The simplest Unix text editor is pico, which is distributed as part of the pinemail system.

  1. Use pico to edit the 107start.html file that you copied in Section 4 of the lab.

    At the least, replace the line that says:

    Be sure to use ^O to write out your changes. ^O is one of the many pico commands displayed at the bottom of your window. Be sure to type ^X to exit pico when you're done.
  2. Go back to Netscape and reload http://www.unca.edu/~userid/csci107/start107.html. You should see the changes you just made.

Section 6: Transfer files

In this section, we'll show you how to use FTP to transfer a files from your diskette to your bulldog account.

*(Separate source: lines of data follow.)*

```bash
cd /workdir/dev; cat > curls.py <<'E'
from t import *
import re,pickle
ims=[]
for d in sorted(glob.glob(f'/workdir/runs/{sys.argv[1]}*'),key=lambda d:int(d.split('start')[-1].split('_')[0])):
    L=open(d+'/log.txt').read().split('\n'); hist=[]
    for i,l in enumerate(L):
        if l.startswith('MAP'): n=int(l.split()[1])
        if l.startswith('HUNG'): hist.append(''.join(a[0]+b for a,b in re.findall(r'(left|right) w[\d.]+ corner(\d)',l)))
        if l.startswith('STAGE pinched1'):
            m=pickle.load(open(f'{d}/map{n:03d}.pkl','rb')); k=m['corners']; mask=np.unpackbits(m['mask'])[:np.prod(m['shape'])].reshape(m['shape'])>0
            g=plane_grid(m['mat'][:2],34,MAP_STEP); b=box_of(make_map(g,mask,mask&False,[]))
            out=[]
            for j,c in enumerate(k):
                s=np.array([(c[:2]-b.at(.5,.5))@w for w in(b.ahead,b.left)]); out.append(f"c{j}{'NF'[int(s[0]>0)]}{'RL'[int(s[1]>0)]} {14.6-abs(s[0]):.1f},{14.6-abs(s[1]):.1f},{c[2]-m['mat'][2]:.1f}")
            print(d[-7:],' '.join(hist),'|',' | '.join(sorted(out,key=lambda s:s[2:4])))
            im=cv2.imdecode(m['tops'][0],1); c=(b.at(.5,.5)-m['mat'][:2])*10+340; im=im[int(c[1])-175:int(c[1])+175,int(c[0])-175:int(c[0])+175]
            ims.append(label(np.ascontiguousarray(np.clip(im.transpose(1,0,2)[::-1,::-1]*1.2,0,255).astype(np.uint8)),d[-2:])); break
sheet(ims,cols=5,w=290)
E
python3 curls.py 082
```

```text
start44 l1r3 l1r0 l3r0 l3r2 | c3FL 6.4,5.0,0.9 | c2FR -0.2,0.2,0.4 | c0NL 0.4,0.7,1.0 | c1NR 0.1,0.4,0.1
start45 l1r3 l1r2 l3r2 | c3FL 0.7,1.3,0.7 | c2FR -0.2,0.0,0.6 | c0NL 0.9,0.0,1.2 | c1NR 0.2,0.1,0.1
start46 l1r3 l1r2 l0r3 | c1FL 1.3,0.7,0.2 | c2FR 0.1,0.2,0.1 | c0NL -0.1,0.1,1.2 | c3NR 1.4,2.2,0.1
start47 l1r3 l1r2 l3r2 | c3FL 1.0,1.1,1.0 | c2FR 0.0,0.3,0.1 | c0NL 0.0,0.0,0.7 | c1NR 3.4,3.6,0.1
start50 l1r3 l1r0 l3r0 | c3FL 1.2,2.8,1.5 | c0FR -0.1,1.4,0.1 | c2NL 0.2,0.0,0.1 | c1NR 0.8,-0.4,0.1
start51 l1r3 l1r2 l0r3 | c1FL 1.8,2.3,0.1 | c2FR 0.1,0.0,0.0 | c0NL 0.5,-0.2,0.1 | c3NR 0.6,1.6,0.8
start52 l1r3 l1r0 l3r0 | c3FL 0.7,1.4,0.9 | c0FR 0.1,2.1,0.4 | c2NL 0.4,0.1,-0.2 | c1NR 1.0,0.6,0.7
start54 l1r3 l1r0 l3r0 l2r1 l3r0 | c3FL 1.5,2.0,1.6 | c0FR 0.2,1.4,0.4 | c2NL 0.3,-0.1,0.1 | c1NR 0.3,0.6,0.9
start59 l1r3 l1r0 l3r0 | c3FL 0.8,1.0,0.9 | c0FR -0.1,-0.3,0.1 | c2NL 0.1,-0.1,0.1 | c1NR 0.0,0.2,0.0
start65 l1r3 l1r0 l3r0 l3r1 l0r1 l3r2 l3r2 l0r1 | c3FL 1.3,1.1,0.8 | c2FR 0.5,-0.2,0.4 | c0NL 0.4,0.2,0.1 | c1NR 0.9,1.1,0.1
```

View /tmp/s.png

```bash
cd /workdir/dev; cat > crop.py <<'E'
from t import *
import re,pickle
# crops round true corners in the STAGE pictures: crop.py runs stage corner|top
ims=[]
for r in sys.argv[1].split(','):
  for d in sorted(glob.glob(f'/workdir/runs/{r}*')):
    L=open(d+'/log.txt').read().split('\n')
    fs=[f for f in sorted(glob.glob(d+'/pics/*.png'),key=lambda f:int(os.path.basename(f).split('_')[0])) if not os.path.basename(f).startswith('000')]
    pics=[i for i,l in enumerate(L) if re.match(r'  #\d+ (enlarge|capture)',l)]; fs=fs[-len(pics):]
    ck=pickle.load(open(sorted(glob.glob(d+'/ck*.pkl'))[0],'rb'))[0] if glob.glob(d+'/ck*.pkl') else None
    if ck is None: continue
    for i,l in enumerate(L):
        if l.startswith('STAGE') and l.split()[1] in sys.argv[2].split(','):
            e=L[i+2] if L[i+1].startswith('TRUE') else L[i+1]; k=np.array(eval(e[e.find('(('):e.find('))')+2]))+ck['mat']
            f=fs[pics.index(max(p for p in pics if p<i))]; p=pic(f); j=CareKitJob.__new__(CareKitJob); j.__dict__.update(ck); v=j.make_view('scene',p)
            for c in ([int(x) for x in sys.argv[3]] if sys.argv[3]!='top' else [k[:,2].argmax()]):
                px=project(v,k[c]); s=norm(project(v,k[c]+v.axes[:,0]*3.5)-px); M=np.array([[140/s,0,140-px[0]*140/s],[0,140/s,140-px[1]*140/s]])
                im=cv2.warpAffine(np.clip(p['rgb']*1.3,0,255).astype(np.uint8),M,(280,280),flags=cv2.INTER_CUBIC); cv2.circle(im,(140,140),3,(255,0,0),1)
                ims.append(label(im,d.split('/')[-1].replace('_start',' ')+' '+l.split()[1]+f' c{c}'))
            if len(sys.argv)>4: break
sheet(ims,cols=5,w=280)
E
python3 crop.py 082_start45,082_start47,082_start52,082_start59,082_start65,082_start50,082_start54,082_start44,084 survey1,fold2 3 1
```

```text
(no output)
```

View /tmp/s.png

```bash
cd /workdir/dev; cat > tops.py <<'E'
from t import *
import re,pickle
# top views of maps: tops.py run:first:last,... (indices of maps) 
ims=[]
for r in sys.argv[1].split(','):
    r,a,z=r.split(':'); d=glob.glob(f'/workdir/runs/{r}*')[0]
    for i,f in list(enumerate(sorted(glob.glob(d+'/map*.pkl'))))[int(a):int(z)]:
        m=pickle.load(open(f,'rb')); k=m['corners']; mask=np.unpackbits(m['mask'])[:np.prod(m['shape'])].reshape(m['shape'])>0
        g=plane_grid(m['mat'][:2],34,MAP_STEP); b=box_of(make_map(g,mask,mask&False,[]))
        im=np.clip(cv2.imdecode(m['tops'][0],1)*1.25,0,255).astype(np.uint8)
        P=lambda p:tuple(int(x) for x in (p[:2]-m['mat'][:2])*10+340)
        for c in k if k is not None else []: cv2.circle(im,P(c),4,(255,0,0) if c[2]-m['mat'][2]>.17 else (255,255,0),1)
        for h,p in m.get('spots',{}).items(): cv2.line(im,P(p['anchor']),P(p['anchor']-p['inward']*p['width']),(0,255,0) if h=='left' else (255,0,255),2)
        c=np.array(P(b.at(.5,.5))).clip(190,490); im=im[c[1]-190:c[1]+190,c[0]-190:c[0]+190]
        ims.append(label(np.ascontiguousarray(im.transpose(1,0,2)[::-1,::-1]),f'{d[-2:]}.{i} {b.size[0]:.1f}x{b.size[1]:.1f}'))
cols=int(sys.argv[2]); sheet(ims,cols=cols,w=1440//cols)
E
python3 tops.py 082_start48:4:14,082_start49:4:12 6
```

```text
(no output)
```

  1. Start up the FTP (File Transfer Protocol) program on your PC. You'll find FTP within the TELNETs and FTPs program group. It's called WS_FTP95.
  2. When FTP starts it will bring up the FTP connection dialog window shown below:
    Opening an FTP session
    Connect to bulldog.unca.edu with your bulldog userid and password.
  3. You should now see a data transfer window displaying both PC and bulldog files.
    An FTP connection
  4. The left side of the window is for your local files, those on the PC. Click on the [-a-] to connect FTP to your diskette. Then click on CSCI107 and then on Stuff to connect to your CSCI107/Stuff directory.
  5. The right side of the window is for your bulldog files. Click on public_html and then on csci107 to connect to your bulldog directory public_html/csci107.
  6. Now transfer the file favclass.txt that you earlier created with NotePad by clicking on favclass.txt and then on the right-pointing arrow, -->, between the two sides of the windows. Your file should now appear in the right window.